In the Times, Dr Theodore Dalrymple articulates the profound unease I have felt at the decision by the General Medical Council to strike off the medical register Professor Sir Roy Meadow, the paediatrician whose apparent statistical error which formed part of his expert evidence in court was said to have helped convict a number of women of killing their babies, convictions which were later overturned. Dalrymple writes:

‘Professor Meadow did not wrongly convict anyone — only the courts could have done that. And if his statistical reasoning was so obviously and disgracefully wrong, why was he able for so long, according to the GMC, to persist in his errors, uninterrupted by defence experts and lawyers? (I leave aside the question of what part his statistical evidence actually played in the original convictions.) An error that is obvious once it has been pointed out may not be so very obvious before it is pointed out... Evidential value is not proof, however, and anyone who thought it were would be failing to understand the nature of proof in a criminal trial. The expert does not speak, and the jury convict or acquit accordingly; or if it does, the fault lies not with the expert, but with the court.

‘A society that is intolerant of error will soon become intolerant of truth, for truth rarely emerges except by the testing of error. In this connection, it is probably not irrelevant to note that Professor Meadow was a disseminator of an unwelcome and disturbing truth: that parents may sometimes maltreat their own children in bizarre ways, and those children, therefore, need to be protected from them. Although I am not a paediatrician, I can testify from personal clinical experience that parents are capable of doing things to their own children that, had I not had incontrovertible evidence, I should scarcely have credited as being possible. And all paediatricians in this country are familiar with the kind of cases that Professor Meadow described.’
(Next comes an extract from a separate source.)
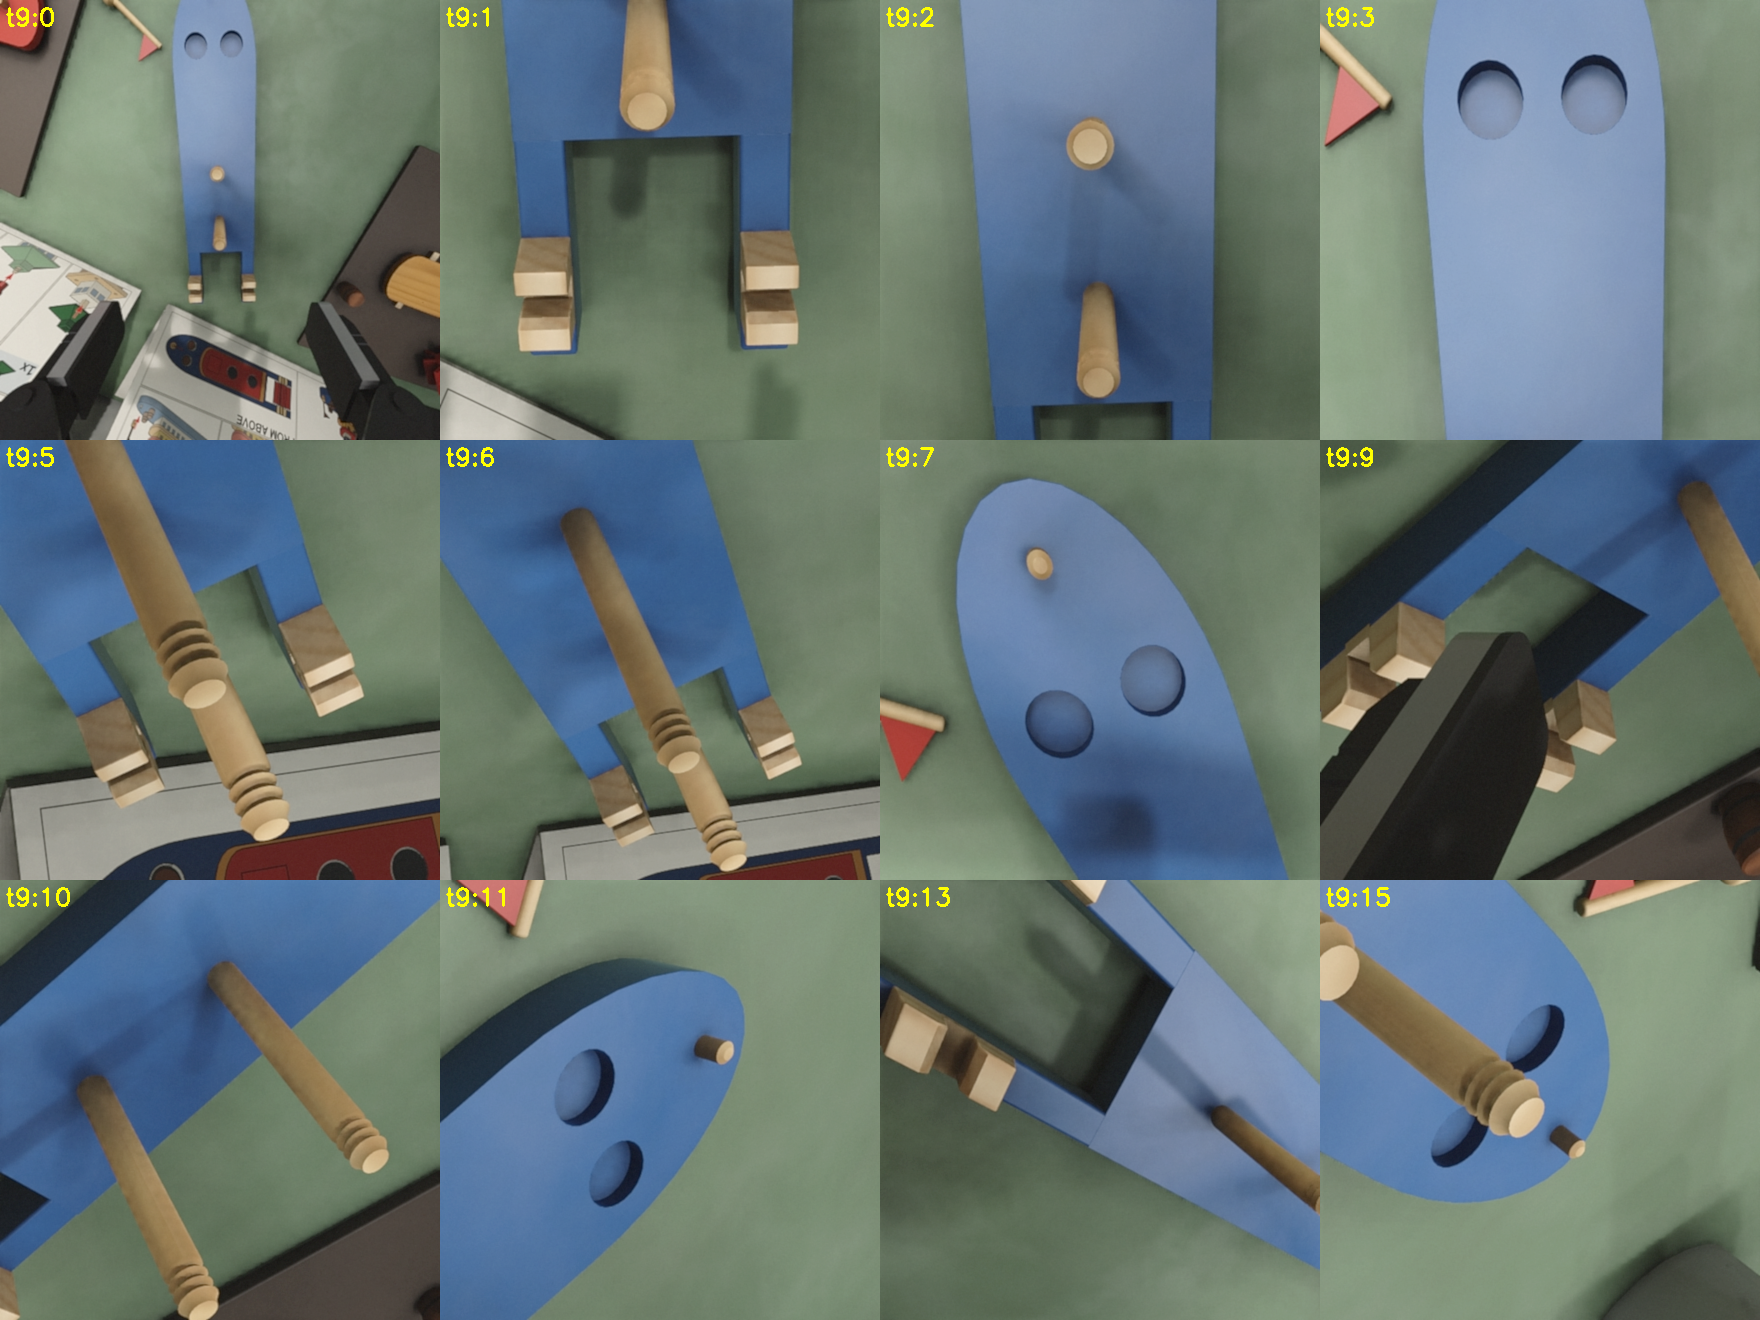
Meadow has been made a scapegoat for a system which was at fault but which has got off scot-free. It was up to the defence to cross-examine Meadow and expose any flaws in his evidence. It failed to do so – and yet Meadow has now been struck off the medical register. Why? He committed no medical error or misconduct against his patients. At worst, he stumbled into an arena - statistics – on which he was not a specialist, and as a result made an error. The whole point of a trial, however, is that evidence should be tested to destruction. It wasn’t. So why has the medical profession treated this as a hanging offence for one of its own?

The most likely answer, as Dalrymple also suggests, is that the GMC was anxious to fall into line with the witch-hunt which developed after the convictions of these mothers were overturned. A sacrifice was demanded, and the GMC duly obliged. As a result, doctors will be far less willing to give evidence as expert witnesses, and in general there will be less chance that in cases of suspected child maltreatment, justice will be done.